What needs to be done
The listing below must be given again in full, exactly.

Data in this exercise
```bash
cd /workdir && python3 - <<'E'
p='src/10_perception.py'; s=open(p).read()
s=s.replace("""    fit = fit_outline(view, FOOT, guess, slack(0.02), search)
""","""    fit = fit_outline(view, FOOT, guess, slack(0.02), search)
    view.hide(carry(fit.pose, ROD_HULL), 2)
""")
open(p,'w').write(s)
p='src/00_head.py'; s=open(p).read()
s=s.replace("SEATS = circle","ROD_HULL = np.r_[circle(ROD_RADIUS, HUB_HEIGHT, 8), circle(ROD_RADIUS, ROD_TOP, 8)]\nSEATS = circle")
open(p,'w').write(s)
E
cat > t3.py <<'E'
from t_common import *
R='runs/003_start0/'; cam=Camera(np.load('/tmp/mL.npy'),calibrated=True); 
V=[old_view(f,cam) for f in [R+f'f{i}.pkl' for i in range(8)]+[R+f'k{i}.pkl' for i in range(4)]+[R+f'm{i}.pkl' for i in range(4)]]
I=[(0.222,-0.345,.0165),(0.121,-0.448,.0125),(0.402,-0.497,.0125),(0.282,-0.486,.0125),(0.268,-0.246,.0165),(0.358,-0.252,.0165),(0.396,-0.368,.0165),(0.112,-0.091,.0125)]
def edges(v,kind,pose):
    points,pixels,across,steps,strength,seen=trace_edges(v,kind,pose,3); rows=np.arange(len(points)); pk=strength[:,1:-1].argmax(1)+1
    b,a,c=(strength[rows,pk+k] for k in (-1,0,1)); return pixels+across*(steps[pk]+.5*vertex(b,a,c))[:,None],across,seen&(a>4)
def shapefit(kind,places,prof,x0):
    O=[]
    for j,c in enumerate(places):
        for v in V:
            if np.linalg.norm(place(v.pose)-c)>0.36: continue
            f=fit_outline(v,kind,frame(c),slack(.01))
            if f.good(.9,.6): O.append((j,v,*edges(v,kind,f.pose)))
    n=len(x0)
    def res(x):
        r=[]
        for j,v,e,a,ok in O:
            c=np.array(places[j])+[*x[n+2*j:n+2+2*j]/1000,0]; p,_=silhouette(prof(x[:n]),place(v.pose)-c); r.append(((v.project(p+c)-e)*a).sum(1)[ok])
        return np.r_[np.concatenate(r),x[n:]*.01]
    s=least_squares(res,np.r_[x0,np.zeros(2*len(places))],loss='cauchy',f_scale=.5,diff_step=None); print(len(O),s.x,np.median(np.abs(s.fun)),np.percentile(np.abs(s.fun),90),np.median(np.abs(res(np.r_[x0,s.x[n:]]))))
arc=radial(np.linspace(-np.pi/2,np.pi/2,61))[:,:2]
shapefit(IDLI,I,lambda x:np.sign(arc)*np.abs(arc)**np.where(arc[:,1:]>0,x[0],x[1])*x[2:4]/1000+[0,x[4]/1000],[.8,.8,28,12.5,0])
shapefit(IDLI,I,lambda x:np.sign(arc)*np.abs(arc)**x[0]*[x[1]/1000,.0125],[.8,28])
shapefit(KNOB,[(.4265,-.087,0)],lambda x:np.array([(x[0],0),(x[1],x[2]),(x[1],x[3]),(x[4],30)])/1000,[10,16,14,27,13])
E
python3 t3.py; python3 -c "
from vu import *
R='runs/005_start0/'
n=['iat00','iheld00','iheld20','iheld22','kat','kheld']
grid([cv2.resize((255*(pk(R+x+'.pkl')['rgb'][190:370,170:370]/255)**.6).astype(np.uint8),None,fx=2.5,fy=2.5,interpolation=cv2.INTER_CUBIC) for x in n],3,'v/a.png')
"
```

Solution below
```bash
cd /workdir && python3 - <<'E'
p='src/10_perception.py'; s=open(p).read()
s=s.replace("""    fit = fit_outline(view, FOOT, guess, slack(0.02), search)
""","""    fit = fit_outline(view, FOOT, guess, slack(0.02), search)
    view.hide(carry(fit.pose, ROD_HULL), 2)
""")
open(p,'w').write(s)
p='src/00_head.py'; s=open(p).read()
s=s.replace("SEATS = circle","ROD_HULL = np.r_[circle(ROD_RADIUS, HUB_HEIGHT, 8), circle(ROD_RADIUS, ROD_TOP, 8)]\nSEATS = circle")
open(p,'w').write(s)
E
cat > t3.py <<'E'
from t_common import *
R='runs/003_start0/'; cam=Camera(np.load('/tmp/mL.npy'),calibrated=True); 
V=[old_view(f,cam) for f in [R+f'f{i}.pkl' for i in range(8)]+[R+f'k{i}.pkl' for i in range(4)]+[R+f'm{i}.pkl' for i in range(4)]]
I=[(0.222,-0.345,.0165),(0.121,-0.448,.0125),(0.402,-0.497,.0125),(0.282,-0.486,.0125),(0.268,-0.246,.0165),(0.358,-0.252,.0165),(0.396,-0.368,.0165),(0.112,-0.091,.0125)]
def edges(v,kind,pose):
    points,pixels,across,steps,strength,seen=trace_edges(v,kind,pose,3); rows=np.arange(len(points)); pk=strength[:,1:-1].argmax(1)+1
    b,a,c=(strength[rows,pk+k] for k in (-1,0,1)); return pixels+across*(steps[pk]+.5*vertex(b,a,c))[:,None],across,seen&(a>4)
def shapefit(kind,places,prof,x0):
    O=[]
    for j,c in enumerate(places):
        for v in V:
            if np.linalg.norm(place(v.pose)-c)>0.36: continue
            f=fit_outline(v,kind,frame(c),slack(.01))
            if f.good(.9,.6): O.append((j,v,*edges(v,kind,f.pose)))
    n=len(x0)
    def res(x):
        r=[]
        for j,v,e,a,ok in O:
            c=np.array(places[j])+[*x[n+2*j:n+2+2*j]/1000,0]; p,_=silhouette(prof(x[:n]),place(v.pose)-c); r.append(((v.project(p+c)-e)*a).sum(1)[ok])
        return np.r_[np.concatenate(r),x[n:]*.01]
    s=least_squares(res,np.r_[x0,np.zeros(2*len(places))],loss='cauchy',f_scale=.5,diff_step=None); print(len(O),s.x,np.median(np.abs(s.fun)),np.percentile(np.abs(s.fun),90),np.median(np.abs(res(np.r_[x0,s.x[n:]]))))
arc=radial(np.linspace(-np.pi/2,np.pi/2,61))[:,:2]
shapefit(IDLI,I,lambda x:np.sign(arc)*np.abs(arc)**np.where(arc[:,1:]>0,x[0],x[1])*x[2:4]/1000+[0,x[4]/1000],[.8,.8,28,12.5,0])
shapefit(IDLI,I,lambda x:np.sign(arc)*np.abs(arc)**x[0]*[x[1]/1000,.0125],[.8,28])
shapefit(KNOB,[(.4265,-.087,0)],lambda x:np.array([(x[0],0),(x[1],x[2]),(x[1],x[3]),(x[4],30)])/1000,[10,16,14,27,13])
E
python3 t3.py; python3 -c "
from vu import *
R='runs/005_start0/'
n=['iat00','iheld00','iheld20','iheld22','kat','kheld']
grid([cv2.resize((255*(pk(R+x+'.pkl')['rgb'][190:370,170:370]/255)**.6).astype(np.uint8),None,fx=2.5,fy=2.5,interpolation=cv2.INTER_CUBIC) for x in n],3,'v/a.png')
"
```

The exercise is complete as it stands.